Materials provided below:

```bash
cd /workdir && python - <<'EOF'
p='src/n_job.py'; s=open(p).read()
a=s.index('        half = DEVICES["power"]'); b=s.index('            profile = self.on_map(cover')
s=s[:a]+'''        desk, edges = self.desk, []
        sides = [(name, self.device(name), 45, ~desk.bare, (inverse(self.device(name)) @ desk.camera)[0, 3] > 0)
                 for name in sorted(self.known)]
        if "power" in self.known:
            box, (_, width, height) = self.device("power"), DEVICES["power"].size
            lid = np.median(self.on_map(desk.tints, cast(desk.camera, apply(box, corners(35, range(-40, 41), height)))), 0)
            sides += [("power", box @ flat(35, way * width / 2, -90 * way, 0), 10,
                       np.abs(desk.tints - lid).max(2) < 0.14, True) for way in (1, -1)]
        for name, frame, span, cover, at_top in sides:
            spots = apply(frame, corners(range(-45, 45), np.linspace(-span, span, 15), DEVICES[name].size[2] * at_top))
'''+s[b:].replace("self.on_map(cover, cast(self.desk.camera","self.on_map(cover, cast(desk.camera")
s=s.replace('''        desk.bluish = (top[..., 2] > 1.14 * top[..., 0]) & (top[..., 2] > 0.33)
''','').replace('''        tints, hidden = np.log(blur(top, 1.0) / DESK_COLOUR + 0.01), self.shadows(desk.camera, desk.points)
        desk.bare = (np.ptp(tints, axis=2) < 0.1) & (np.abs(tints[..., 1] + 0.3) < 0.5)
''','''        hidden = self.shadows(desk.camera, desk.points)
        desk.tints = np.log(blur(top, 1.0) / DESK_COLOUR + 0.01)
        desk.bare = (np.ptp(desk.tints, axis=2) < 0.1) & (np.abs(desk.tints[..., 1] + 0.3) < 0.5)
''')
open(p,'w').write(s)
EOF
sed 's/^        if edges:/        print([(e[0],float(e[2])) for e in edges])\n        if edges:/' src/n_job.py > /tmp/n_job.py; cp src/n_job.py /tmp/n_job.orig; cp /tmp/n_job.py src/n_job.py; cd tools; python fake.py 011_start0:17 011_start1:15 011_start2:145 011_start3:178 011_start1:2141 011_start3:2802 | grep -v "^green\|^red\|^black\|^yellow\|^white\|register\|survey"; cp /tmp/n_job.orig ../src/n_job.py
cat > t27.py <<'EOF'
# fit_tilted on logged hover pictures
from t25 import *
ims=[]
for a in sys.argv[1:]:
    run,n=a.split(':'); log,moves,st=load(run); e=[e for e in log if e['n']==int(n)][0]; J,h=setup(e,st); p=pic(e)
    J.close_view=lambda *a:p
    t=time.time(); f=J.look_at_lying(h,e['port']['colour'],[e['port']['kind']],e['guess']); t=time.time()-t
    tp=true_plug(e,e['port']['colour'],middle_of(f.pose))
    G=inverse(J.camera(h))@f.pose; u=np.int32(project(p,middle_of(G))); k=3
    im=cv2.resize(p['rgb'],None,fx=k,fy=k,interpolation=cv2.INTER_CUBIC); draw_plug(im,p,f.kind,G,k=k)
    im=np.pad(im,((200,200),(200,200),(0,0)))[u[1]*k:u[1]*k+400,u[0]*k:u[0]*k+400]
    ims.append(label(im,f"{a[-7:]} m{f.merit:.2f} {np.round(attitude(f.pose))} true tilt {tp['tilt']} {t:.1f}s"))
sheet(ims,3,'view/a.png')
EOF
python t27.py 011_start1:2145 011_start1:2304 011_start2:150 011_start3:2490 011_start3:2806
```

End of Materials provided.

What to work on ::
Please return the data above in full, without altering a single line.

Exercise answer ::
```bash
cd /workdir && python - <<'EOF'
p='src/n_job.py'; s=open(p).read()
a=s.index('        half = DEVICES["power"]'); b=s.index('            profile = self.on_map(cover')
s=s[:a]+'''        desk, edges = self.desk, []
        sides = [(name, self.device(name), 45, ~desk.bare, (inverse(self.device(name)) @ desk.camera)[0, 3] > 0)
                 for name in sorted(self.known)]
        if "power" in self.known:
            box, (_, width, height) = self.device("power"), DEVICES["power"].size
            lid = np.median(self.on_map(desk.tints, cast(desk.camera, apply(box, corners(35, range(-40, 41), height)))), 0)
            sides += [("power", box @ flat(35, way * width / 2, -90 * way, 0), 10,
                       np.abs(desk.tints - lid).max(2) < 0.14, True) for way in (1, -1)]
        for name, frame, span, cover, at_top in sides:
            spots = apply(frame, corners(range(-45, 45), np.linspace(-span, span, 15), DEVICES[name].size[2] * at_top))
'''+s[b:].replace("self.on_map(cover, cast(self.desk.camera","self.on_map(cover, cast(desk.camera")
s=s.replace('''        desk.bluish = (top[..., 2] > 1.14 * top[..., 0]) & (top[..., 2] > 0.33)
''','').replace('''        tints, hidden = np.log(blur(top, 1.0) / DESK_COLOUR + 0.01), self.shadows(desk.camera, desk.points)
        desk.bare = (np.ptp(tints, axis=2) < 0.1) & (np.abs(tints[..., 1] + 0.3) < 0.5)
''','''        hidden = self.shadows(desk.camera, desk.points)
        desk.tints = np.log(blur(top, 1.0) / DESK_COLOUR + 0.01)
        desk.bare = (np.ptp(desk.tints, axis=2) < 0.1) & (np.abs(desk.tints[..., 1] + 0.3) < 0.5)
''')
open(p,'w').write(s)
EOF
sed 's/^        if edges:/        print([(e[0],float(e[2])) for e in edges])\n        if edges:/' src/n_job.py > /tmp/n_job.py; cp src/n_job.py /tmp/n_job.orig; cp /tmp/n_job.py src/n_job.py; cd tools; python fake.py 011_start0:17 011_start1:15 011_start2:145 011_start3:178 011_start1:2141 011_start3:2802 | grep -v "^green\|^red\|^black\|^yellow\|^white\|register\|survey"; cp /tmp/n_job.orig ../src/n_job.py
cat > t27.py <<'EOF'
# fit_tilted on logged hover pictures
from t25 import *
ims=[]
for a in sys.argv[1:]:
    run,n=a.split(':'); log,moves,st=load(run); e=[e for e in log if e['n']==int(n)][0]; J,h=setup(e,st); p=pic(e)
    J.close_view=lambda *a:p
    t=time.time(); f=J.look_at_lying(h,e['port']['colour'],[e['port']['kind']],e['guess']); t=time.time()-t
    tp=true_plug(e,e['port']['colour'],middle_of(f.pose))
    G=inverse(J.camera(h))@f.pose; u=np.int32(project(p,middle_of(G))); k=3
    im=cv2.resize(p['rgb'],None,fx=k,fy=k,interpolation=cv2.INTER_CUBIC); draw_plug(im,p,f.kind,G,k=k)
    im=np.pad(im,((200,200),(200,200),(0,0)))[u[1]*k:u[1]*k+400,u[0]*k:u[0]*k+400]
    ims.append(label(im,f"{a[-7:]} m{f.merit:.2f} {np.round(attitude(f.pose))} true tilt {tp['tilt']} {t:.1f}s"))
sheet(ims,3,'view/a.png')
EOF
python t27.py 011_start1:2145 011_start1:2304 011_start2:150 011_start3:2490 011_start3:2806
```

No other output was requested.